No crece en los ojos, el musgo.
Ni en los ojos ni en las cosas que se ven.
Así, de cierta forma, el ojo es un inhibidor del musgo.
Digo el ojo, pero por añadidura, digo también la mirada que proyecta.
Evita que crezca, me refiero, y no lo deja ser.
Y es que el musgo solo crece, reitero, cuando no lo ven.
No importa lo que diga la ciencia, sobre esto.
No importan sus estudios, sus definiciones y menos aún sus evidencias empíricas.

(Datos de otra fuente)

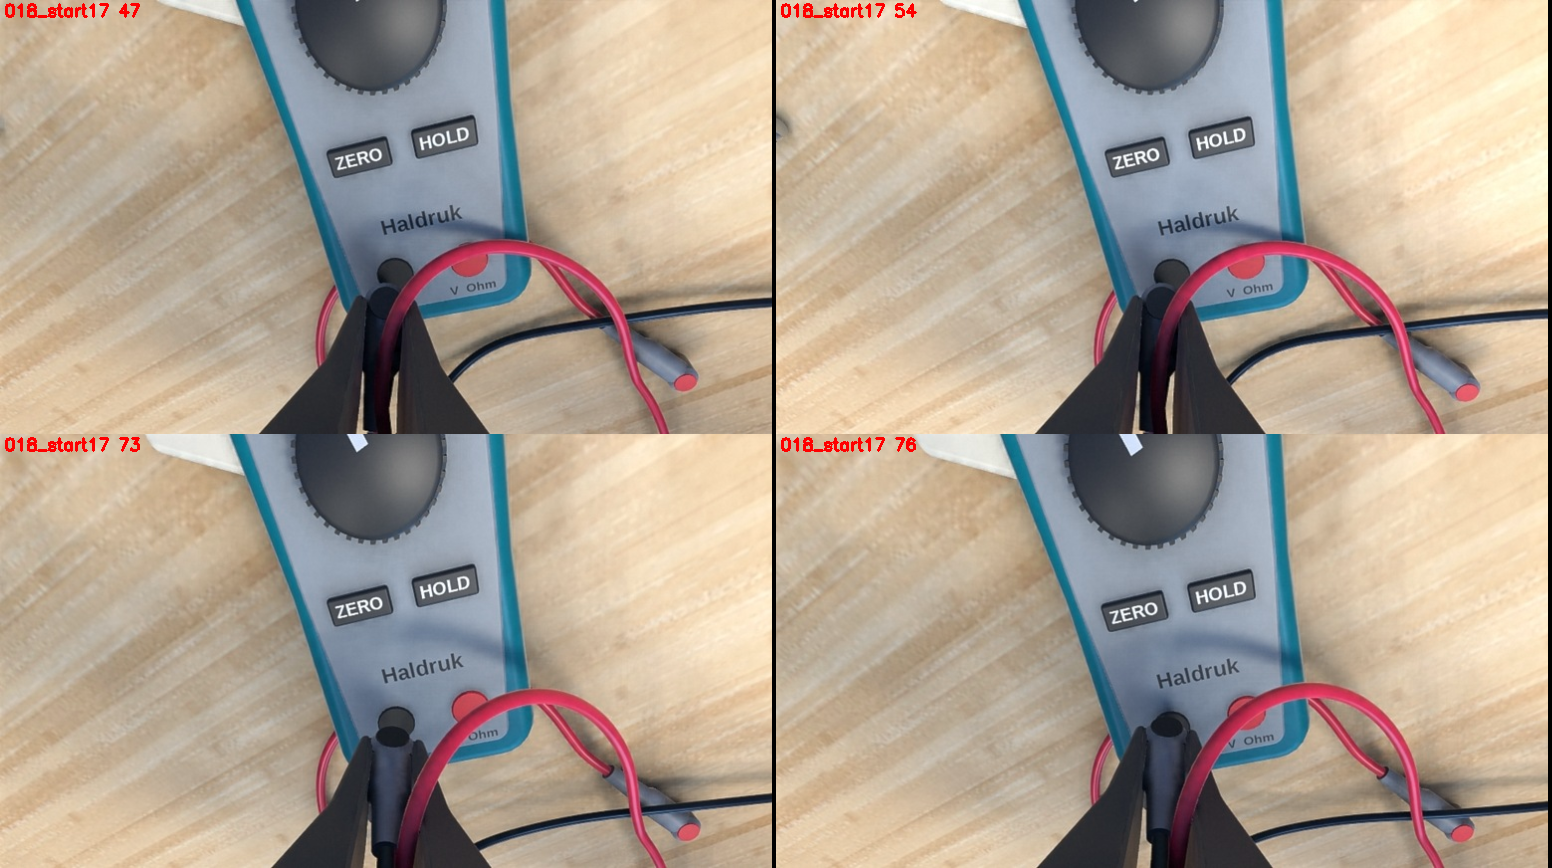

Después de todo, yo también he hecho experimentos y no les miento nunca.
Quien me conoce, sabe que eso es cierto.
O lo invito a creer, más bien, si todavía no lo sabe.

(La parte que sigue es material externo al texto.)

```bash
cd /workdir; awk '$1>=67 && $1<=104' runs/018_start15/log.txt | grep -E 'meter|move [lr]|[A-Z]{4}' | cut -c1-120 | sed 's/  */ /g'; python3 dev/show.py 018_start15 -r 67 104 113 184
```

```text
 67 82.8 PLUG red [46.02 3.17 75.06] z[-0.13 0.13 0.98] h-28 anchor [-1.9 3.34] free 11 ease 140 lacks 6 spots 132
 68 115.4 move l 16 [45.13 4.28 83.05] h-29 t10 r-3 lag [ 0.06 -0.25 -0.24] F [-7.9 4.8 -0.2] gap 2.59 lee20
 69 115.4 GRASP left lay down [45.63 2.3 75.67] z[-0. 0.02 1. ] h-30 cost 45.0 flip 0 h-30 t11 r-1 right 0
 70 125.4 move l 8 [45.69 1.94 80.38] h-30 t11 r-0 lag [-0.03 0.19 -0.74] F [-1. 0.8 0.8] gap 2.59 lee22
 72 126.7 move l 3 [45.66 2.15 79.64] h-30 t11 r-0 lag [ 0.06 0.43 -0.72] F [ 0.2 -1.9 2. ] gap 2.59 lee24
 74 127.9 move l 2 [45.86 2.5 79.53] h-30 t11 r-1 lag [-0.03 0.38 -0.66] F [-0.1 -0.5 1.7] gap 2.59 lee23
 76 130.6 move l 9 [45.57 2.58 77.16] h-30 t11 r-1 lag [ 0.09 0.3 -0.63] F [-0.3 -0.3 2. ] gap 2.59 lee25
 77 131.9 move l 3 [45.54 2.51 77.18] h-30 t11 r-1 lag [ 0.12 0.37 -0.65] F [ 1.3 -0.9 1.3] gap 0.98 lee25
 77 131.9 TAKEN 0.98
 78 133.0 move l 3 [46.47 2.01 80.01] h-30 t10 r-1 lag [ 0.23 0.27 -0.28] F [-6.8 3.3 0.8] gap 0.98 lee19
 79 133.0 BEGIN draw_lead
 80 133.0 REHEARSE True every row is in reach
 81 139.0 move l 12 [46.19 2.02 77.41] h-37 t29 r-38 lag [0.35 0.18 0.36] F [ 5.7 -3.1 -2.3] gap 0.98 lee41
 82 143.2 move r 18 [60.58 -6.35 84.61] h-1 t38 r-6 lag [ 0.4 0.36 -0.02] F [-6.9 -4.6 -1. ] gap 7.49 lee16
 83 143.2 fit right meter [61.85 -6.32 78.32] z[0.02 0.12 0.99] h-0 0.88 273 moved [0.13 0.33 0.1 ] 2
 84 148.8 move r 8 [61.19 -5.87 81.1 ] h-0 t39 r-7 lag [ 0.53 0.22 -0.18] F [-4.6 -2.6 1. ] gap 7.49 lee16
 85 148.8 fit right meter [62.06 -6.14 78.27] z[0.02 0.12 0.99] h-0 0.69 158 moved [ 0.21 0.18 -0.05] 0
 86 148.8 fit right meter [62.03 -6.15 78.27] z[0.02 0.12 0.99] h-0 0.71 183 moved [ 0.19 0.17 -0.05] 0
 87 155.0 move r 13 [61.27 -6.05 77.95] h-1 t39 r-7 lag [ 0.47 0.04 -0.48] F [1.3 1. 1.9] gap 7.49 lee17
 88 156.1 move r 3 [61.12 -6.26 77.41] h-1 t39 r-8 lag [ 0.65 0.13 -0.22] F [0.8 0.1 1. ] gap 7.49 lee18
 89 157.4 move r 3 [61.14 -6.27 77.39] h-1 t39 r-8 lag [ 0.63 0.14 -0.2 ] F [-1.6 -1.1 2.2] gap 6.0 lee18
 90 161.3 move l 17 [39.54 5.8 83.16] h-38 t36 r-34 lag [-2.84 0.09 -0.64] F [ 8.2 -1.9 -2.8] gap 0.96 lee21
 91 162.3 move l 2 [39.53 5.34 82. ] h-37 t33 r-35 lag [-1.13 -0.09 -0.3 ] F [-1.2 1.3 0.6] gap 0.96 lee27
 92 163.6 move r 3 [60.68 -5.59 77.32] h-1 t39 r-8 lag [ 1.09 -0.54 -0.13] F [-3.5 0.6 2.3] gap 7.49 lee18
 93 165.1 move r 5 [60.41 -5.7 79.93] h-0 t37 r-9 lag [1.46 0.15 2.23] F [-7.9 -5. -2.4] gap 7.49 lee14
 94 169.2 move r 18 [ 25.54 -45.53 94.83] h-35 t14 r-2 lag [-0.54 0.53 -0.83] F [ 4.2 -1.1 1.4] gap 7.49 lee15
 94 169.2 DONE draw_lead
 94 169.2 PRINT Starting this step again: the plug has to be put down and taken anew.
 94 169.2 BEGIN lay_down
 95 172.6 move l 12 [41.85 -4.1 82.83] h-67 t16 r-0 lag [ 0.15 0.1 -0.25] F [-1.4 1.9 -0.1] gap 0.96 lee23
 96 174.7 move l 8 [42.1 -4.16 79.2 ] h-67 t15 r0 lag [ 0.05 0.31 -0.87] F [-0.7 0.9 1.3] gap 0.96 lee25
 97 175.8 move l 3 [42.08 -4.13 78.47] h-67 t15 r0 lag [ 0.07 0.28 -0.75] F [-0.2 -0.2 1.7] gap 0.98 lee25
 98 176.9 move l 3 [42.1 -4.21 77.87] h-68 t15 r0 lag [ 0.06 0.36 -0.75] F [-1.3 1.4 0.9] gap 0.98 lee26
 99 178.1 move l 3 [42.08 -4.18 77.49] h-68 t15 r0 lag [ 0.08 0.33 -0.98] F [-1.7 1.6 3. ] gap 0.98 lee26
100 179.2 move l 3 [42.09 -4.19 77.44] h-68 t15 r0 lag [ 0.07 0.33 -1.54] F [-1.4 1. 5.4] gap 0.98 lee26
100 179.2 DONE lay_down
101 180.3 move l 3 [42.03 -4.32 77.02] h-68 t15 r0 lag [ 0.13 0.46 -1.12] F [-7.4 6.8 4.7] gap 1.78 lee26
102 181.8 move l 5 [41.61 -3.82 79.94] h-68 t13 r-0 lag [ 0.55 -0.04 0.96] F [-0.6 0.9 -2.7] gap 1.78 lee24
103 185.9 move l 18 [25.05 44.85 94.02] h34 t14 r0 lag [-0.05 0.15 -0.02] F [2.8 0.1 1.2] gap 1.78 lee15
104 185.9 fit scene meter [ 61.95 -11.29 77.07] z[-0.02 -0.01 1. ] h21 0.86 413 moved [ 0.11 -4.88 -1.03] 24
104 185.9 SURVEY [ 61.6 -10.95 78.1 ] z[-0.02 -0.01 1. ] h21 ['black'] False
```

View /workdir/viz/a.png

Una vez, por ejemplo, observé un buda de madera.
Uno muy antiguo, que estaba cerca de la cumbre de un cerro.
Y claro, descubrí que en él, y en el lugar que habitaba, había musgo.
Todo este, sin embargo, crecía en la parte posterior de la figura.
Además, el musgo del lugar, crecía también en las zonas que no alcanzaba su mirada.
Lo comenté esa vez, pero me dijeron que se trataba de la posición en que llegaba la luz del sol.
Para comprobar el error volteé la figura y la dejé mirando en otra dirección.
Años después, cuando volví a aquel lugar, comprobé mi teoría.
De hecho, en honor al musgo, decidí esa vez vendar al buda.
Y es que así, me dije, el musgo crecería a sus anchas.
No he vuelto al lugar desde entonces, ni tampoco pretendo hacerlo.
Lo que quería demostrar, además, ya había sido demostrado.